AWS EU region is not doing much, and I suspect most companies run on US providers. EU needs independent platform for this to matter.

uyzstvqs 13 hours ago|||
Why? I don't want companies and governments to datamine and abuse my data at all. Be it in the US or EU, it's going to be no-way either-way.
al_borland 16 hours ago||
It would be even better if the law enforced that this kind of data could only be used for the stated business need (the basic identity verification), and not be stored or used/shared with anyone else. If anyone is caught violating a law like this, throw the entire c-suite in prison for 10 years.

I’m so tired of all these covert ops run by these businesses. They aren’t going to stop until there is a heavy price to pay.

eel 16 hours ago|
I'm glad the absurdity of verification is getting attention. I was "forced" to verify by Linkedin to unlock my account. It was last year, and I had left my previous job, but I had not yet lined up a new job. So one of the only times in my career I might actually get value from Linkedin, they locked me out, removed my profile, and told me if I wanted back in, I'd have to verify. I felt helpless and disgusted.

I gave in and verified. Persona was the vendor then too. Their web app required me to look straight forward into my camera, then turn my head to the left and right. To me it felt like a blatant data collection scheme rather than something that is providing security. I couldn't find anyone talking about this online at the time.

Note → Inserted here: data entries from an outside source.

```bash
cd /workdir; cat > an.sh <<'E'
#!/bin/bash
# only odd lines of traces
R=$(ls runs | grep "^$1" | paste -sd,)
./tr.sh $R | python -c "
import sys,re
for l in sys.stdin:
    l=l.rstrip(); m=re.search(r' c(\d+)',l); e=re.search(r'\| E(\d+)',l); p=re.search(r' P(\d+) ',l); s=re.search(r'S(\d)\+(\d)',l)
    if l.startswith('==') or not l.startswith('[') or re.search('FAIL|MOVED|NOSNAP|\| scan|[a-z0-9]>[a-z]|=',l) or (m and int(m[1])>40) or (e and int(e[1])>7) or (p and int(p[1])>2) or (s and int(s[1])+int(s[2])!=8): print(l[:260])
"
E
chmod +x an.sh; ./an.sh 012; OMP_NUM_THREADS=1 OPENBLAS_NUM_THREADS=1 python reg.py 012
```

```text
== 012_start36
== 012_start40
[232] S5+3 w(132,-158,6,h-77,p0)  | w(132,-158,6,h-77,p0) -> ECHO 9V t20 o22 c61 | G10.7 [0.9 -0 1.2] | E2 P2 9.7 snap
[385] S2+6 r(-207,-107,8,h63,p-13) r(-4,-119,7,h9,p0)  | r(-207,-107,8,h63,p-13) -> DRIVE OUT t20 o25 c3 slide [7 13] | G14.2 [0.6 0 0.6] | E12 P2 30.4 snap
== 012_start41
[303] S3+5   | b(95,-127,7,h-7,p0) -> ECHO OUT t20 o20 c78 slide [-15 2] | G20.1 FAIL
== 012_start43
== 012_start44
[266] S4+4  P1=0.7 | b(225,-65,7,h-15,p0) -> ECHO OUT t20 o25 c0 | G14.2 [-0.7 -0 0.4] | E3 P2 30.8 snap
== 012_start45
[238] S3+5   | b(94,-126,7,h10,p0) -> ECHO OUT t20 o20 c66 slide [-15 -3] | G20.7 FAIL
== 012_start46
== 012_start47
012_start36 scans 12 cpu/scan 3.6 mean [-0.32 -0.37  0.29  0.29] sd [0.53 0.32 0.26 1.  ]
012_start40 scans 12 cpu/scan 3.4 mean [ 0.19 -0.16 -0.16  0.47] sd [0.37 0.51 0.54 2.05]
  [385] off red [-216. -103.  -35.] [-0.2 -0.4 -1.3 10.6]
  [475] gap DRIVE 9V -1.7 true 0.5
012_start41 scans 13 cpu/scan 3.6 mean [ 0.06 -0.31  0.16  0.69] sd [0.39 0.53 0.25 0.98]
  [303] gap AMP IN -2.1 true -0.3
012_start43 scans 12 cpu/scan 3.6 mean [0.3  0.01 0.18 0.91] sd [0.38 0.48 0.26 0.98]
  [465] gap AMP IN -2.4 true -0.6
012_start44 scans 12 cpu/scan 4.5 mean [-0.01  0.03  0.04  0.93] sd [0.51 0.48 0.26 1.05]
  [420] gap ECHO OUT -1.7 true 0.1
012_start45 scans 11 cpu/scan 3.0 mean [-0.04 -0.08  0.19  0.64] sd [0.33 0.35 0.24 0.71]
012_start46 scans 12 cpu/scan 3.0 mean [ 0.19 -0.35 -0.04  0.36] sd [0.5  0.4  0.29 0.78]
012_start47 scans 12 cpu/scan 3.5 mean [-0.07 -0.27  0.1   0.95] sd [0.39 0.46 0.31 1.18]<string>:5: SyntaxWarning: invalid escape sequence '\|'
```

I ended up finding a job through my Linkedin network that I don't think I could have found any other way. I don't know if it was worth getting "verified".

---

Related: something else that I find weird. After the Linkedin verification incident, my family went to Europe. When we returned to the US, the immigration agent had my wife and I look into a web cam, then he greeted my wife and I by name without handling our passports. He had to ask for the passport of our 7 month old son. They clearly have some kind of photo recognition software. Where did they get the data for that? I am not enrolled in Global Entry nor TSA PreCheck. I doubt my passport photo alone is enough data for photo recognition.

kccqzy 15 hours ago||
The thing about looking straight into the camera and turning your head seems to originate from Chinese apps, including some payment apps, bank apps, and government apps. It’s especially disgusting since it imitates the animation used by Apple Face ID, but of course it’s not at all implemented like Face ID.
egorfine 11 hours ago||
> I'm glad the absurdity of verification is getting attention

It's not. The developers' bubble we're in on the HN is invisibly tiny compared to the real life. And normies are not only perfectly happy uploading all their PII to Persona - they won't even understand what's wrong with that.

eel 6 hours ago||
It's a start. I agree HN is a bubble and doesn't reflect real life as a whole. But I do think HN has a significant bearing on US tech. I've been reading HN for nearly 19 years and in that time almost every new major tech, unicorn, or big culture shift is discussed here before it is mainstream.

There has also been a backlash against verification in other communities like Reddit (also a bubble), mainly stemming from Discord's recent announcement.

The discourse is good, and while I wish every user and potential user understood all the pros, cons, and ramifications, I'm also happy we are finally talking about it in our bubbles.